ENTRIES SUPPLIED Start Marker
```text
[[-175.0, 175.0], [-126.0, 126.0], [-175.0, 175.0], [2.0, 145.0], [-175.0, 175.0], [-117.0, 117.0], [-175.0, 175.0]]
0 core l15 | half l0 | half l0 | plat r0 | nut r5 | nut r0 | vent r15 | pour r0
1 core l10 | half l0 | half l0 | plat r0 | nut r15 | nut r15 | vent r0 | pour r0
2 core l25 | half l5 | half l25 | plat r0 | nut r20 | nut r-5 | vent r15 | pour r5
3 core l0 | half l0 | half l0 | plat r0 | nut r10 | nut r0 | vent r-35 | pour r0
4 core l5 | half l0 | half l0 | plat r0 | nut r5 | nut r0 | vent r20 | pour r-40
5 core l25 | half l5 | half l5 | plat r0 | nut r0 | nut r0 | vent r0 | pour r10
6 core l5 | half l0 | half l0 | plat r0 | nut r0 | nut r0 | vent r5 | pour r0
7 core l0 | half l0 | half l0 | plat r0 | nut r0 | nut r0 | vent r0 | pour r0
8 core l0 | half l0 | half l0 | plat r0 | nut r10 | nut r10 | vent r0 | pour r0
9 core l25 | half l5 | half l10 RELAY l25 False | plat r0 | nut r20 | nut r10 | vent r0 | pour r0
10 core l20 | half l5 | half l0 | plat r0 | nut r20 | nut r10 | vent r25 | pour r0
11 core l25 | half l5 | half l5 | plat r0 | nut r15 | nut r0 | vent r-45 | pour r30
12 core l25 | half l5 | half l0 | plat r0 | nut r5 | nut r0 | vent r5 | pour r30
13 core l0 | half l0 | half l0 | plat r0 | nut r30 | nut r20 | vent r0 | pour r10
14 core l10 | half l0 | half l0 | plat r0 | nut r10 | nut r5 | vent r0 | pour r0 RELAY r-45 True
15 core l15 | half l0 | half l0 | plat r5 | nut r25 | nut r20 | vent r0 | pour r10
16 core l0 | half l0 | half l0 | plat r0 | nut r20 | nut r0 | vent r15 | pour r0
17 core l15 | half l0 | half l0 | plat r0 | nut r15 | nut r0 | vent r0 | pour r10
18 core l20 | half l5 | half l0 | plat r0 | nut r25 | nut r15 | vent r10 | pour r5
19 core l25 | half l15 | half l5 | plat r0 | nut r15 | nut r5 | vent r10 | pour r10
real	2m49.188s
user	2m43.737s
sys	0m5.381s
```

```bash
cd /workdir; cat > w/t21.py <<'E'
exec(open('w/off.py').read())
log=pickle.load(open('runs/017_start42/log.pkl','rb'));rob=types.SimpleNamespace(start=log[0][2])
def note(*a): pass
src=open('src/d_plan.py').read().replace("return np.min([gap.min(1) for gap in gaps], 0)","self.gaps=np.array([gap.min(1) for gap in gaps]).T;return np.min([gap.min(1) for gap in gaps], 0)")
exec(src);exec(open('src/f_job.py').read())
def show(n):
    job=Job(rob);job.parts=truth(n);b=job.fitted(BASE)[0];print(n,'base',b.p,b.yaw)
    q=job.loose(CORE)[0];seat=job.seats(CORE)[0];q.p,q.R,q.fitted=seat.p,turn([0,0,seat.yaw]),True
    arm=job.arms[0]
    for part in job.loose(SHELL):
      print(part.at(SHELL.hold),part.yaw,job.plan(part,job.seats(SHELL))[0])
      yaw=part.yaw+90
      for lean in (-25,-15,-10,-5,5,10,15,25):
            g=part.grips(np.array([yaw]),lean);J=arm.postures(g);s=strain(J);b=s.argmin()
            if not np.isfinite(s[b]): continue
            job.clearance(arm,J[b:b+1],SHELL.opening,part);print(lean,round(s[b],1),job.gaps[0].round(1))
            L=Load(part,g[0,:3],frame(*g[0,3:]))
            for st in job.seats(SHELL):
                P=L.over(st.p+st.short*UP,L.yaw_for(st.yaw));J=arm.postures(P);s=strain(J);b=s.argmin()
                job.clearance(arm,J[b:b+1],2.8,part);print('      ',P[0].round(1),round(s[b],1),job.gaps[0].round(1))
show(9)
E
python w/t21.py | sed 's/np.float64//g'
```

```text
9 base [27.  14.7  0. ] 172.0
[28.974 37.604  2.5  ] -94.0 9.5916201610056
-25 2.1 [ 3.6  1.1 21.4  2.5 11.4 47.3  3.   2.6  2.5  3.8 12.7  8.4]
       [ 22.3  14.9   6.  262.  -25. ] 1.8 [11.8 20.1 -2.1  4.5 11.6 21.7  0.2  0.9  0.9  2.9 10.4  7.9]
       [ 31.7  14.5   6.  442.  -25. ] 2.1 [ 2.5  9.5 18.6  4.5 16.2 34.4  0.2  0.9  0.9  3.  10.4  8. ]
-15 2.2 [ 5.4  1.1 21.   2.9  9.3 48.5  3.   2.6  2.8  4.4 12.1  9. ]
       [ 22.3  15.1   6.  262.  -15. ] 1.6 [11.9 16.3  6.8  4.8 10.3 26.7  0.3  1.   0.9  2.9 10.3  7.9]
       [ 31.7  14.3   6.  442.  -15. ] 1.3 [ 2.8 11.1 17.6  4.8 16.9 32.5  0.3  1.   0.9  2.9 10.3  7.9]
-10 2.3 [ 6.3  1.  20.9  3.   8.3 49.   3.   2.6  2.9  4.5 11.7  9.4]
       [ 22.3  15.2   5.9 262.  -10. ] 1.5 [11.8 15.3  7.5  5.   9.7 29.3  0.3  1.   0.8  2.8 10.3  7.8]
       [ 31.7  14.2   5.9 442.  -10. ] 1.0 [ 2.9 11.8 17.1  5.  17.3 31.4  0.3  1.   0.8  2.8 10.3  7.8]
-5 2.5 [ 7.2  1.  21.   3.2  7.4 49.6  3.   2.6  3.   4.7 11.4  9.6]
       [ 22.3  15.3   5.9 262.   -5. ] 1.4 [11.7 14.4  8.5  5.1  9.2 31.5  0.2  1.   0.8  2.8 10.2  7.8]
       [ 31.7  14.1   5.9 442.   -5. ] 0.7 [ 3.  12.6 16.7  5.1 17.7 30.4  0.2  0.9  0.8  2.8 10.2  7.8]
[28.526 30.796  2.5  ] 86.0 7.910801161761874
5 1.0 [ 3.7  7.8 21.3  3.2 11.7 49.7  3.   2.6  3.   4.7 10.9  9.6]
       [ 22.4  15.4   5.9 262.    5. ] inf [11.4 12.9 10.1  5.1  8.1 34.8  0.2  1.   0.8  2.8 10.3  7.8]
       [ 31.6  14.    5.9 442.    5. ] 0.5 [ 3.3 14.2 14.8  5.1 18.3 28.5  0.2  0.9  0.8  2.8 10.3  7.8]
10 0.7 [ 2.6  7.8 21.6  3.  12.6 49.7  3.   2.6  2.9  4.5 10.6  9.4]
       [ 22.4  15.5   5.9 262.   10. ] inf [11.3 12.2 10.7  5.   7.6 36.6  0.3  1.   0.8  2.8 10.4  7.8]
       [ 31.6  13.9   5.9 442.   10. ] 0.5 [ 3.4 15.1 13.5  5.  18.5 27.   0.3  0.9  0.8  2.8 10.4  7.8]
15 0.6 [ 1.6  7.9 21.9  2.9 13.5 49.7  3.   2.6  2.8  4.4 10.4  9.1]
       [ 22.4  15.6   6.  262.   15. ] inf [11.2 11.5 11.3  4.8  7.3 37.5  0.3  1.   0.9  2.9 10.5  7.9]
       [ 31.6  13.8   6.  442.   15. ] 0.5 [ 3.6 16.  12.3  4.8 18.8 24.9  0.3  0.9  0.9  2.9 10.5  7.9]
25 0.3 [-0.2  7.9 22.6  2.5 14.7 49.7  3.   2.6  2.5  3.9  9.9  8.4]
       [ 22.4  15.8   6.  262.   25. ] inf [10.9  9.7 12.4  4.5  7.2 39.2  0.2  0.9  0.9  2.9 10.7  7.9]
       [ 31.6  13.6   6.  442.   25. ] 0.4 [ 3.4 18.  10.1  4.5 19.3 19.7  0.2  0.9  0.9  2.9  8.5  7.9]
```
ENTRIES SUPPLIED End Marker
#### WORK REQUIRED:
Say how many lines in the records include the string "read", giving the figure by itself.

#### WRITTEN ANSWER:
3